This recipe is for our very first recipe carnival! I found this recipe in my Taste of Home Comfort Foods – Diet cookbook. Enjoy!
- 1.5 lbs. boneless skinless chicken breasts
- 3T lime juice
- 1T chili powder
- 1C frozen corn
- 1C chunky salsa
- 12 fat-free flour tortillas (6 inches, warmed)
- sour cream, shredded cheese, shredded lettuce, optional
- Place the chicken in a 3 quart slow cooker. Combine lime juice and chili powder; pour over chicken. Cover nd cook on low for 5-6 hours or until chicken is tender.
- Remove chicken; cool slightly. Shred and return to the slow cooker. Stir in corn and salsa. Cover and cook on low for 30 minutes or until heated through. Serve in tortillas with sour cream, cheese, and shredded lettuce.
Yield: 12 tacos
Nutrition: 1 taco (calculated without sour cream and cheese) equals 148 calories, 2 g fat, 31 mg cholesterol, 338 mg sodium, 18 g carbs, 1 g fiber, 14 g protein.
I used more lime juice than called for, approximately 3 small limes worth, and a tad more chili powder. I also omitted the corn and salsa step, and I’m sorry I did. While the chicken had wonderful flavor, I think cooking it on low for 5-6 hours was a little much. I’ll probably cook it for 2-3 hours next time and add the salsa as directed. The chicken turned out just a little dry, but after adding salsa and FF sour cream to the taco, it wasn’t too bad!

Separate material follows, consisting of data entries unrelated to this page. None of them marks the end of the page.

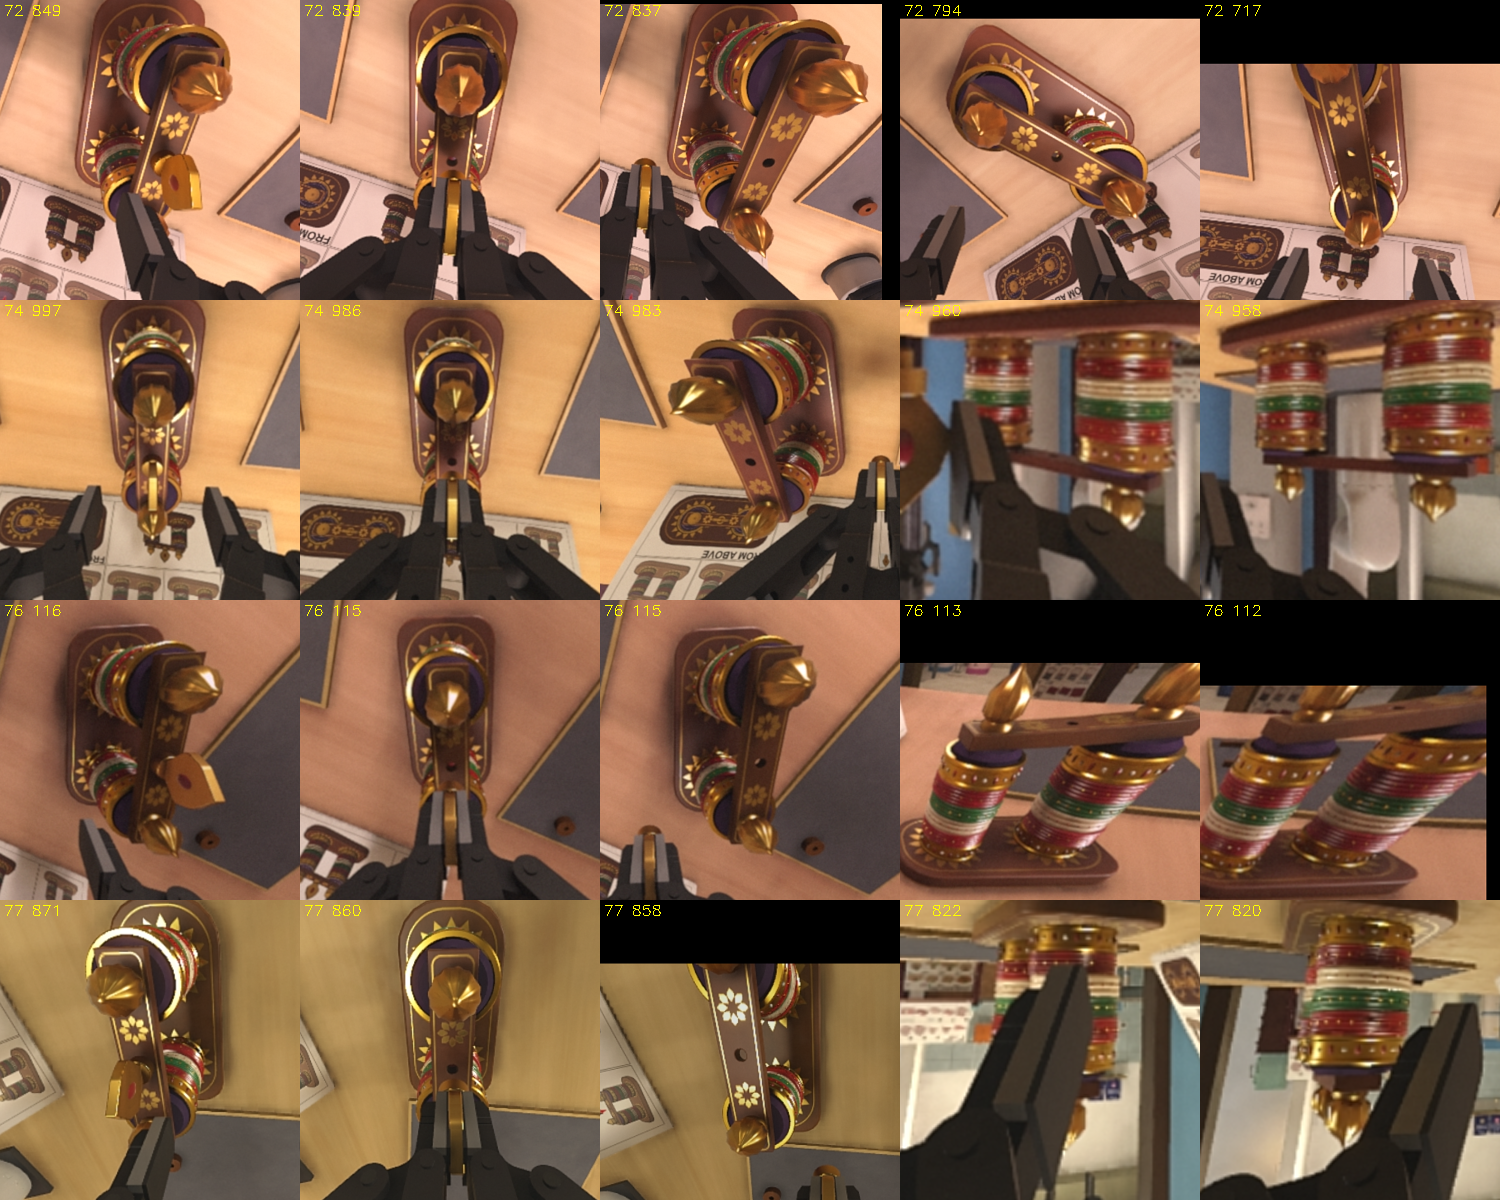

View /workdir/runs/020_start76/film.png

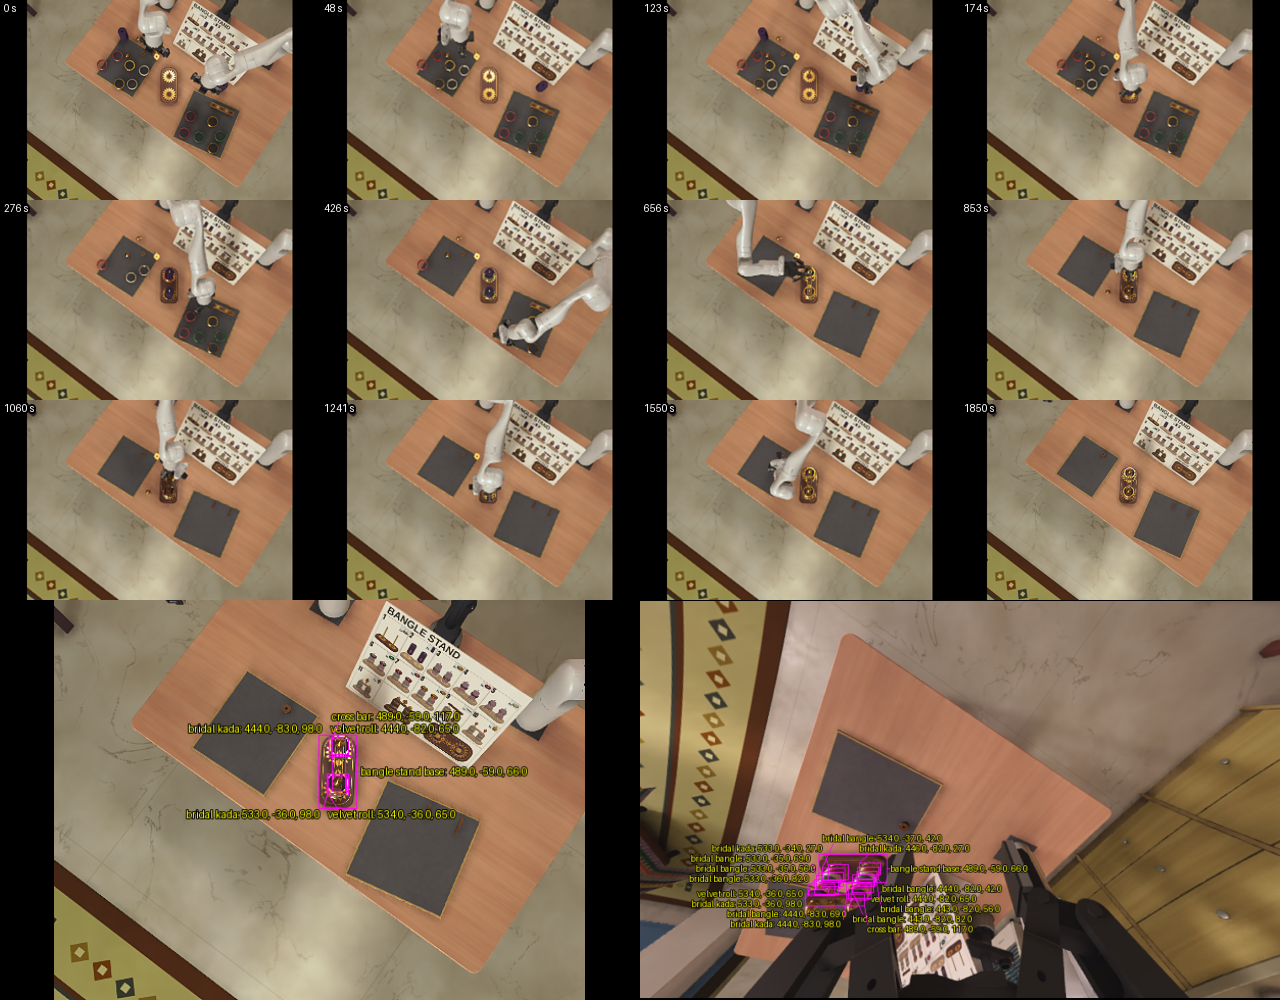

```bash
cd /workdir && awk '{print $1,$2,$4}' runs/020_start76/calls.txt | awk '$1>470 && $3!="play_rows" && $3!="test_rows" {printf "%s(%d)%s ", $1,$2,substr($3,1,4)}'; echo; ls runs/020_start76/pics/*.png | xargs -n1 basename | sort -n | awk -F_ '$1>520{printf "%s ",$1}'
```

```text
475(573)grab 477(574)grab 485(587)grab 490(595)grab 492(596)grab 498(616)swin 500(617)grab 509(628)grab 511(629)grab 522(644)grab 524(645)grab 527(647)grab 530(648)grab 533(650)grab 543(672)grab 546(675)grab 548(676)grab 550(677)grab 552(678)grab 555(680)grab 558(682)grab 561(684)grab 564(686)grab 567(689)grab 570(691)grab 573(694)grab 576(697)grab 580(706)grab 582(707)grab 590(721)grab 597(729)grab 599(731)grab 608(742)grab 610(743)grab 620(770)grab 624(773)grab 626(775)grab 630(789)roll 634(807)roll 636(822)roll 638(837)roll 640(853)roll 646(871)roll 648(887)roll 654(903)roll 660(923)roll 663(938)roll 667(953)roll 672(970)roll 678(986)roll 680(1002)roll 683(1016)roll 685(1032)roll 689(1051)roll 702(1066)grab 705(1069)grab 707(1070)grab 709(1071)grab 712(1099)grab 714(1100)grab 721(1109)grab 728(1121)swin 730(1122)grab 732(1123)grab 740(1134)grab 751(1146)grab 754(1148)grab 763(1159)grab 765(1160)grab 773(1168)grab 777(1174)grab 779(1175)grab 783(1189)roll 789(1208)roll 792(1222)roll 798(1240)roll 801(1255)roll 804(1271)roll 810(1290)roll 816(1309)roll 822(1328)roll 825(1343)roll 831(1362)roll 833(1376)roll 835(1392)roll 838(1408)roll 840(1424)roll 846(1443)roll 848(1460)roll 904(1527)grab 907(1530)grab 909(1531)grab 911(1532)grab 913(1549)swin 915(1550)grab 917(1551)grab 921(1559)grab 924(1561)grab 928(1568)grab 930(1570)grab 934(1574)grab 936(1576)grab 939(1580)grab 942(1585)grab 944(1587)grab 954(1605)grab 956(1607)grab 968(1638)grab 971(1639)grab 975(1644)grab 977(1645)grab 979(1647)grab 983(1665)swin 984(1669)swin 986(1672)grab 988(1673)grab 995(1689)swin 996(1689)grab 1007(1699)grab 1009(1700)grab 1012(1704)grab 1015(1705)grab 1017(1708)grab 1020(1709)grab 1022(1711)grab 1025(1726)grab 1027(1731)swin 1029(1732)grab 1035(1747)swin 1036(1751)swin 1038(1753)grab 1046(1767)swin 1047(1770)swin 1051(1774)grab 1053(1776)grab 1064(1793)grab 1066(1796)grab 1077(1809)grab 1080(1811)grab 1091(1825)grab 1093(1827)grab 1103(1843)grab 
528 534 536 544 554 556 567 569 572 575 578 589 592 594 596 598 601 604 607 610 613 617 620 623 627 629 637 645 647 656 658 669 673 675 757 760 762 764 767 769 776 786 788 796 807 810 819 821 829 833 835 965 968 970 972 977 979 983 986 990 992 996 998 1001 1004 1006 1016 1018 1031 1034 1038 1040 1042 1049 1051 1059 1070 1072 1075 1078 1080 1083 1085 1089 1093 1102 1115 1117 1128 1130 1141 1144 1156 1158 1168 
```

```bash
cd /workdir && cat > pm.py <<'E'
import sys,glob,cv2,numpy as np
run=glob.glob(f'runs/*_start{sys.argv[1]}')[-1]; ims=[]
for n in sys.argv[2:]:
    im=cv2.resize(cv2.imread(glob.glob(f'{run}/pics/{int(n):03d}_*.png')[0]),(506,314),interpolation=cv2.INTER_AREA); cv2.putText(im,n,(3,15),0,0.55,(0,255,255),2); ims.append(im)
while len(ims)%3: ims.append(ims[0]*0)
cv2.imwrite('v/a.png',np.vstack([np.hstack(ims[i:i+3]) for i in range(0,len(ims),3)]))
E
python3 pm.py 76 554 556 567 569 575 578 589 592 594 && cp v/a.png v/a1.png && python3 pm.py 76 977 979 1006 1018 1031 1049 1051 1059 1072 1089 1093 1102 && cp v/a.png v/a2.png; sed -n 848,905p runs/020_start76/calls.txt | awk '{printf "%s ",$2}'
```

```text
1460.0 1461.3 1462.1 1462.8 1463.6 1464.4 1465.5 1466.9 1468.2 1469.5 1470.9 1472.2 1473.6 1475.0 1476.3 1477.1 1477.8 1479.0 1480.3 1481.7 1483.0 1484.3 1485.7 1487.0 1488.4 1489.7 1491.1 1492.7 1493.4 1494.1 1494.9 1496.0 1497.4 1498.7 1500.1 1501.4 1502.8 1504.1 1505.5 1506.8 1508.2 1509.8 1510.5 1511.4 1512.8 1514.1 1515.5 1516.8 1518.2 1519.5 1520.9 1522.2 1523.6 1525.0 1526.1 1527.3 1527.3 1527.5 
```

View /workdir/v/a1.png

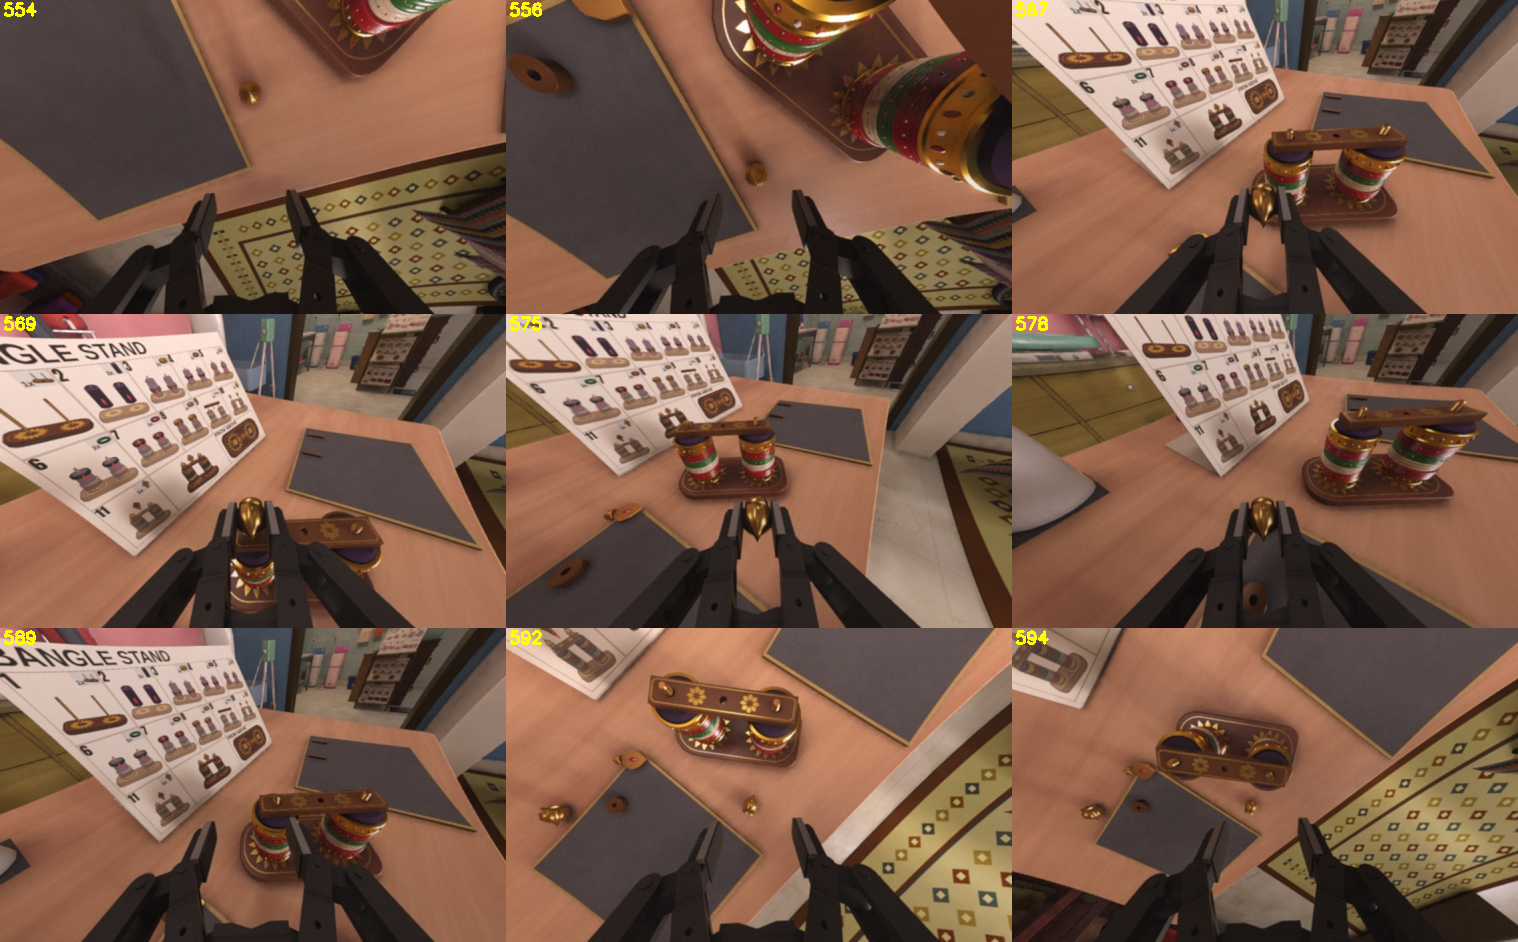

I also used corn tortillas instead of FF flour because I prefer them. I did buy the FF flour and when I tried to heat them in a pan on the stove, they fell apart! So the corn were much better and you get 2 corn for the same calories as 1 FF flour.
I served the tacos with some homemade Spanish rice and a spinach and tomato salad with red wine vinegar, a dash of olive oil and some season salt & pepper. My whole family loved it!